I’ve stopped trying to figure out how women who are acquaintances, or fellow school moms, become dear friends, the kind who remind one another that life holds a certain richness, even as it holds trauma. We might not have all the mojo we once possessed as young moms chasing toddlers, but we’ve learned how to pay close attention to one another, to offer what we can even when we’re all struggling. Over the past year, Jess has ordered me a cake decorated with a triumphant, raised fist when I needed it, and quietly left flowers and a card at my door. Naomi has brought meals when I couldn’t cook and Christmas gifts of tea and honey. And they both understood when, days before a major medical appointment in January, I backed out of our scheduled ladies’ night.

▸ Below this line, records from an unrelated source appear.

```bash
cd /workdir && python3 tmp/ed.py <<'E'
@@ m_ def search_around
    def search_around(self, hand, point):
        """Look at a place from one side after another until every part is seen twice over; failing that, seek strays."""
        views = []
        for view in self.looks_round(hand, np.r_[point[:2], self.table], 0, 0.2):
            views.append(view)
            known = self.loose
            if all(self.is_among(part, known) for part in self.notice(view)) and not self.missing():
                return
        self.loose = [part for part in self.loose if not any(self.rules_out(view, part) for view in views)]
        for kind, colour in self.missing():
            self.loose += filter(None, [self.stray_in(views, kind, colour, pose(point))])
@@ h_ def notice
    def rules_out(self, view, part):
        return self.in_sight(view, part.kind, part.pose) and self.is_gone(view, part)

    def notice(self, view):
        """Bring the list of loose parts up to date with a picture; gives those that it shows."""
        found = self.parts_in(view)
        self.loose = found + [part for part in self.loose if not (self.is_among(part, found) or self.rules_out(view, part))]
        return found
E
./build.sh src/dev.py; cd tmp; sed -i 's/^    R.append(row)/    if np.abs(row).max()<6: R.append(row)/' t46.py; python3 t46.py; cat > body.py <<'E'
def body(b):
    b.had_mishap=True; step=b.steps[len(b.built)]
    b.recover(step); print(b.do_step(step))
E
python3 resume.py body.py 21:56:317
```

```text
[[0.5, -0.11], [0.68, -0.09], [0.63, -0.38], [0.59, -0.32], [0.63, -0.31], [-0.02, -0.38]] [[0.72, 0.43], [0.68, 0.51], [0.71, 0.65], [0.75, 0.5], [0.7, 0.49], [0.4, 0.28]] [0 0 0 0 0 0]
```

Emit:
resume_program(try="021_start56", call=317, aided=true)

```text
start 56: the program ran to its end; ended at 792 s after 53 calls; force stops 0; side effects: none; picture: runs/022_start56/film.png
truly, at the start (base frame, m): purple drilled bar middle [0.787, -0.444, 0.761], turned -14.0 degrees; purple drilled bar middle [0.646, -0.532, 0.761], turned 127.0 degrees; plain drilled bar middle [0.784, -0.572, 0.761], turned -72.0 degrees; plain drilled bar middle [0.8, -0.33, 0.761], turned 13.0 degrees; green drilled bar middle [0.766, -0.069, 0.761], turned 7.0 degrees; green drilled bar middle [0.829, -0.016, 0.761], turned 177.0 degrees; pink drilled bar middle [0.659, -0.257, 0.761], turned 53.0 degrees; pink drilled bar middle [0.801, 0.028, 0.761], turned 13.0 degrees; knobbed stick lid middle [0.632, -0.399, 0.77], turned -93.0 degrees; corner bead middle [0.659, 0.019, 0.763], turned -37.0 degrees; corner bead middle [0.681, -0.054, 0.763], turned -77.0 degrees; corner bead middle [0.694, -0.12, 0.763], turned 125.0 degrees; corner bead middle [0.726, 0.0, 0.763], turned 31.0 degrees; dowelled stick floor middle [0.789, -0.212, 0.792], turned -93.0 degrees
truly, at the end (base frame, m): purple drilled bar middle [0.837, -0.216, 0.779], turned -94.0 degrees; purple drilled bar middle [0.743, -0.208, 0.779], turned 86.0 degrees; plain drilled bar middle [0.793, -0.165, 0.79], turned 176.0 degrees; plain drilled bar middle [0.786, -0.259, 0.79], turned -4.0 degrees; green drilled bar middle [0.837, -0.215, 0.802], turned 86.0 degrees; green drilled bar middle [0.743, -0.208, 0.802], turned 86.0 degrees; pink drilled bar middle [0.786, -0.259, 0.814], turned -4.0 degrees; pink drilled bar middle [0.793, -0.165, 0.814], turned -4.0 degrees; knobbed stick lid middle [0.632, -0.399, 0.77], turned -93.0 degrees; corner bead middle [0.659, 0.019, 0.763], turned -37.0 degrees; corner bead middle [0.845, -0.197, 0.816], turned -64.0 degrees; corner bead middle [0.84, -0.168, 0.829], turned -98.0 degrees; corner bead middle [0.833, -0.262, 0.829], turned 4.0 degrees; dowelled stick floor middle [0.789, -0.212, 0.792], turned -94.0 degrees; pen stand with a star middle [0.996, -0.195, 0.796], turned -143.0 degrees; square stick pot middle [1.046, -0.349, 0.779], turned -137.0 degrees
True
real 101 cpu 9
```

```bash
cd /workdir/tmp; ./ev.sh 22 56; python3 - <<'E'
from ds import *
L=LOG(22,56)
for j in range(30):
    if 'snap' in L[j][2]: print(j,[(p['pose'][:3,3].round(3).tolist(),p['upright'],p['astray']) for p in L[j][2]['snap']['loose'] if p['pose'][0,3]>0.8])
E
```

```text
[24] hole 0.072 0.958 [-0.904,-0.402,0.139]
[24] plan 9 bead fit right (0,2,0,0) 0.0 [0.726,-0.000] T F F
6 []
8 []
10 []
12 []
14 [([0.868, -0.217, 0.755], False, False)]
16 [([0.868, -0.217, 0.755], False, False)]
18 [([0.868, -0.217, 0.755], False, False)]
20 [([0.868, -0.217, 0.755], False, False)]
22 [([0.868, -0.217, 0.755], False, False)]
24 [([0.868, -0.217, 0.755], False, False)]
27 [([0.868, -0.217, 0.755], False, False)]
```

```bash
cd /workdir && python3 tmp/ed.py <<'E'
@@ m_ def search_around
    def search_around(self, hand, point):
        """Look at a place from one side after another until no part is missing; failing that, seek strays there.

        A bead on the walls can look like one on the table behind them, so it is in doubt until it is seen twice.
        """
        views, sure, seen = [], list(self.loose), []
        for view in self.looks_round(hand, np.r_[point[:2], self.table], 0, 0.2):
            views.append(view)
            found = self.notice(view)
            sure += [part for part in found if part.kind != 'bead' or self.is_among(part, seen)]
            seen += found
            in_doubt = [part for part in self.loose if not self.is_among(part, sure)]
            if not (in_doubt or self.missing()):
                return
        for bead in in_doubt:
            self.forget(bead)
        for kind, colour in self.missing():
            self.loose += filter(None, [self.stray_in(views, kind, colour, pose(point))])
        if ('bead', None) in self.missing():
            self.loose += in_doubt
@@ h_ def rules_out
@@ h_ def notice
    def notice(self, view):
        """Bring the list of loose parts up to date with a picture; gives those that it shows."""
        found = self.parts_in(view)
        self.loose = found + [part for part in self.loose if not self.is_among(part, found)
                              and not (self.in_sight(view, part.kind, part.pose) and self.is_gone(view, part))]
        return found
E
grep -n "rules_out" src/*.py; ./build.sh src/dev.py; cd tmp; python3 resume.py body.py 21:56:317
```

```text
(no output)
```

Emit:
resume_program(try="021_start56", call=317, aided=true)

No guilt, no shame. They’d be there when I was ready to talk.

That appointment was four months ago. Since then, we’ve gathered on Jess’ deck for hot cider and pie and around Naomi’s fire pit with gorgeous cupcakes from a local bakery. Tonight’s meetup is our last, though, at least as neighbors. My family is moving from Charlottesville for various reasons, though it’d be silly to pretend that my husband’s drawn-out tenure battle, which we eventually won, hasn’t affected us. One system’s racist structure burdens entire families and communities.

Jess promises not to break down when she asks for our official moving date. “Your face is so stoic,” she keeps saying, but feeling emotions 10 days late is my spiritual gift. I know the sadness will hit like a rock after we leave Charlottesville, the place that, for all its beauty and betrayal, has been home.

“I was just telling a friend I’ve found the people I can cry with here,” says Jess. These words from her, the way Naomi’s eyes brim with tears and empathy when you’re sharing a story. I’ve come to understand in my late 30s, as a mom, how much I need this — to be my whole self, not unwilling to change, but fully me, alongside a few good friends.

We give air hugs before midnight, thank Jess for hosting, and walk back out through the gate. At the end of the driveway, before I get into my car, Naomi says, “I think it’s gonna be good, this move. We’ll miss you, but I think it’s gonna be good for you.”

I want to tell her it’s no big deal, that we’ll probably be back before she can miss us. But as she turns to walk home in the dark, I know it’s best to stick close to truth, to soak in this night we’ve shared, and all the ones that came before — when we tucked in our kids, said goodnight to our spouses, and gathered around the fire or cupcakes to tell our own stories.